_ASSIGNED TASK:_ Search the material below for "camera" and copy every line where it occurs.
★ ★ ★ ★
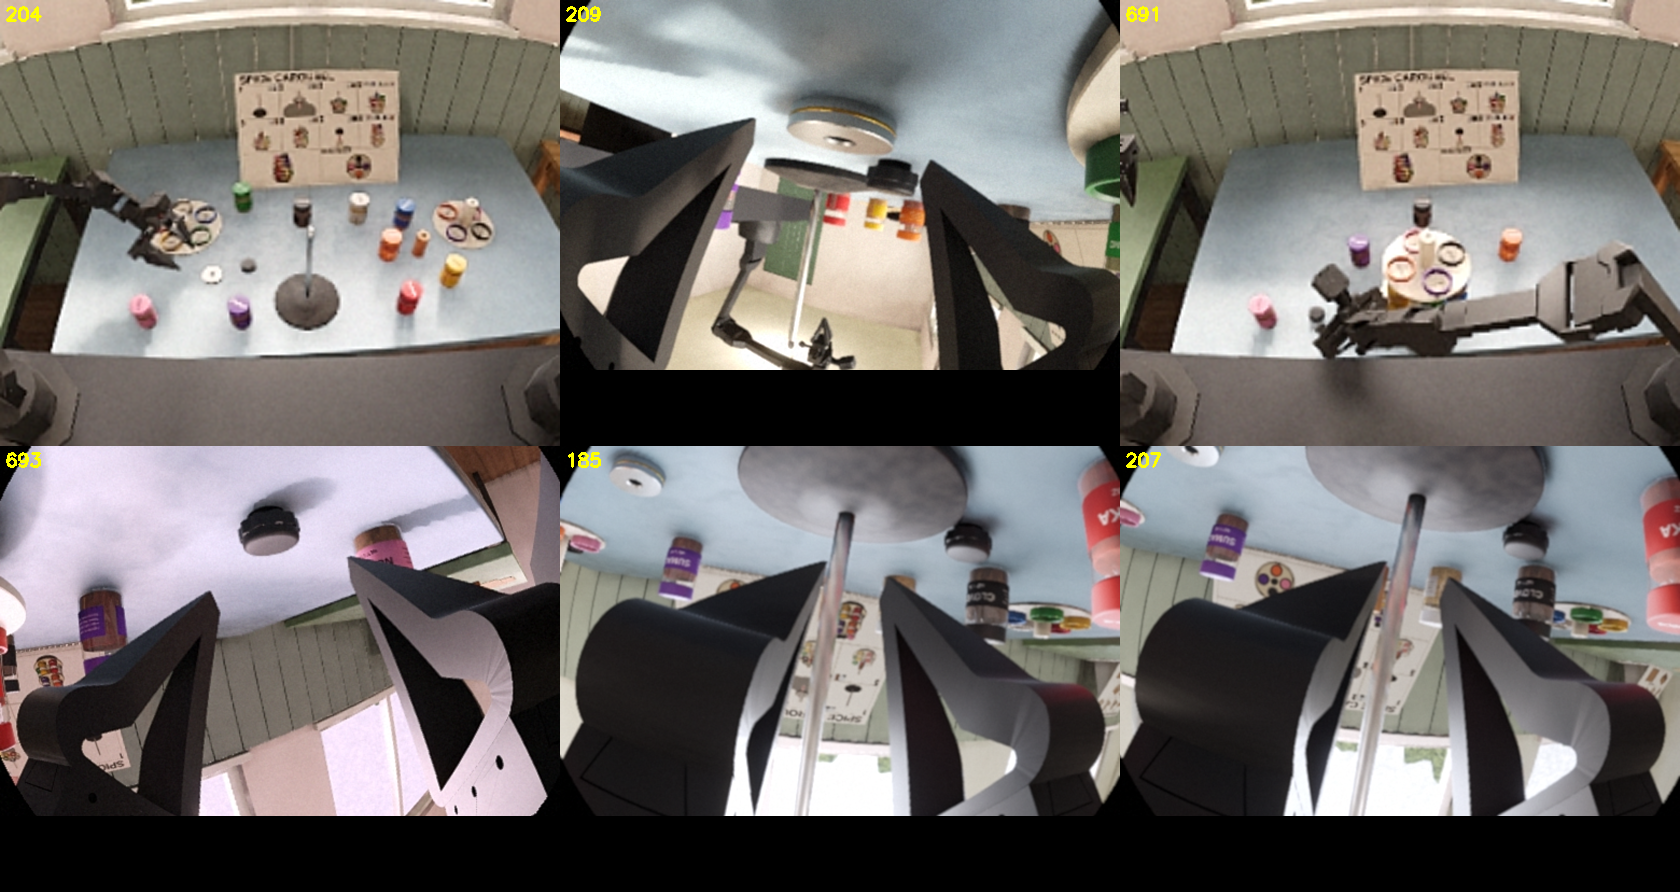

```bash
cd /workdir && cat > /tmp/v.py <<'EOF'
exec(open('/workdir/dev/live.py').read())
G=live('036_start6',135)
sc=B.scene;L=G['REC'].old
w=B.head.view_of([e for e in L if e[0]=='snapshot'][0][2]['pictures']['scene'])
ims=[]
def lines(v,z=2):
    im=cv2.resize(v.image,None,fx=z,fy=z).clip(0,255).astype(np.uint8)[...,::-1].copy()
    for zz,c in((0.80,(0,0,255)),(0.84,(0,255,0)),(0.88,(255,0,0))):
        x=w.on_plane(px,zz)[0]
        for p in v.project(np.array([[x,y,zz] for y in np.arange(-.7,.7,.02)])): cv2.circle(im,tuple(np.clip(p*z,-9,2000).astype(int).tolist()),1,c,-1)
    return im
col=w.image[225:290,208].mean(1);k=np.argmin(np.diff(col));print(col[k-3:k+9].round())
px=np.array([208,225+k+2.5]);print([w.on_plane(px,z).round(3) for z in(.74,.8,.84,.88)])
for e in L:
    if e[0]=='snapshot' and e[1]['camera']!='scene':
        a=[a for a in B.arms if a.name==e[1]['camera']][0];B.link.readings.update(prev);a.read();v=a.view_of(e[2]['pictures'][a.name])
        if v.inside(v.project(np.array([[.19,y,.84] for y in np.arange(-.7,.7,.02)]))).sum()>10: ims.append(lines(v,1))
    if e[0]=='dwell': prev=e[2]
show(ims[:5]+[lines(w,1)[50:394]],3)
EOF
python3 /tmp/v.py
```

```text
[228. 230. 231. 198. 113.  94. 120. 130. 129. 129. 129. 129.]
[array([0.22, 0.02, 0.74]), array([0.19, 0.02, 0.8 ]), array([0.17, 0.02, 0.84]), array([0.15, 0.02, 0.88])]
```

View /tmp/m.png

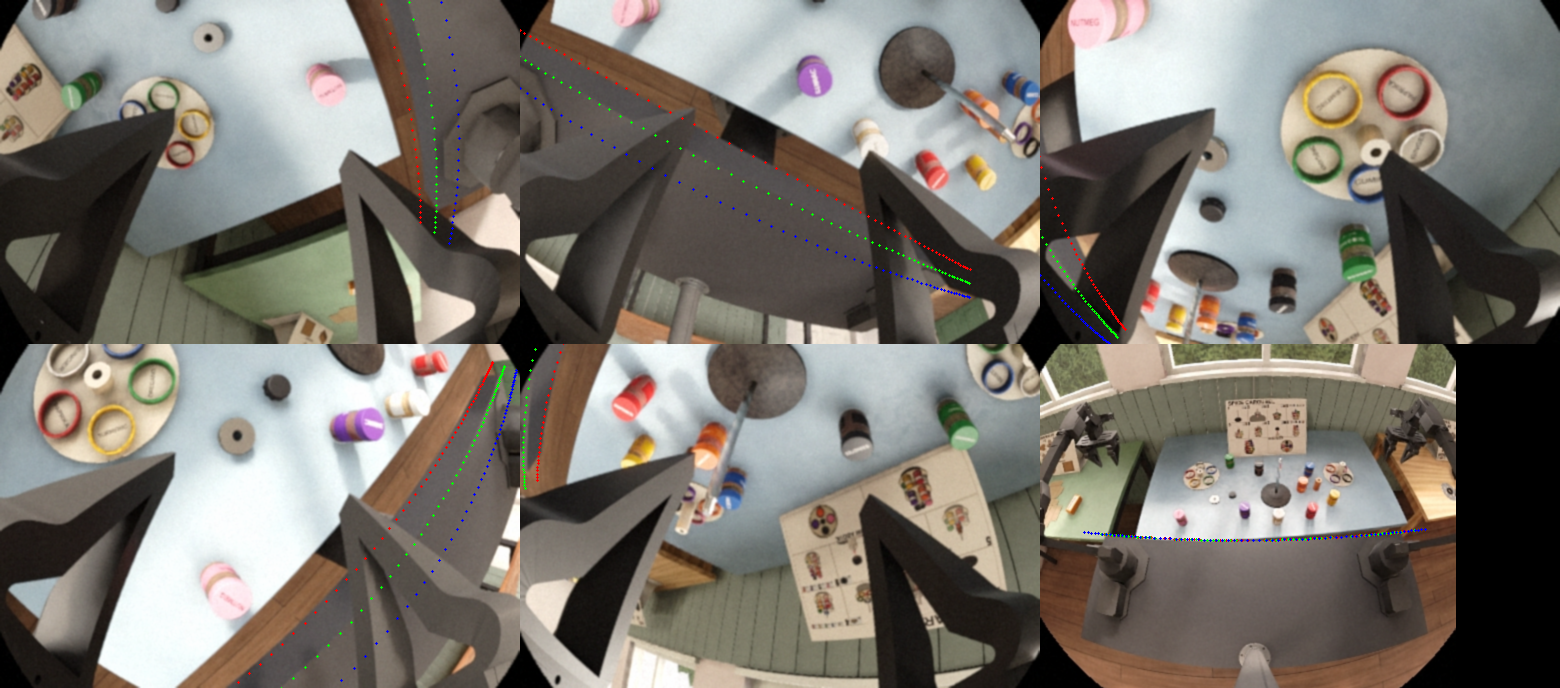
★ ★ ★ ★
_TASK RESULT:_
    if e[0]=='snapshot' and e[1]['camera']!='scene':
        a=[a for a in B.arms if a.name==e[1]['camera']][0];B.link.readings.update(prev);a.read();v=a.view_of(e[2]['pictures'][a.name])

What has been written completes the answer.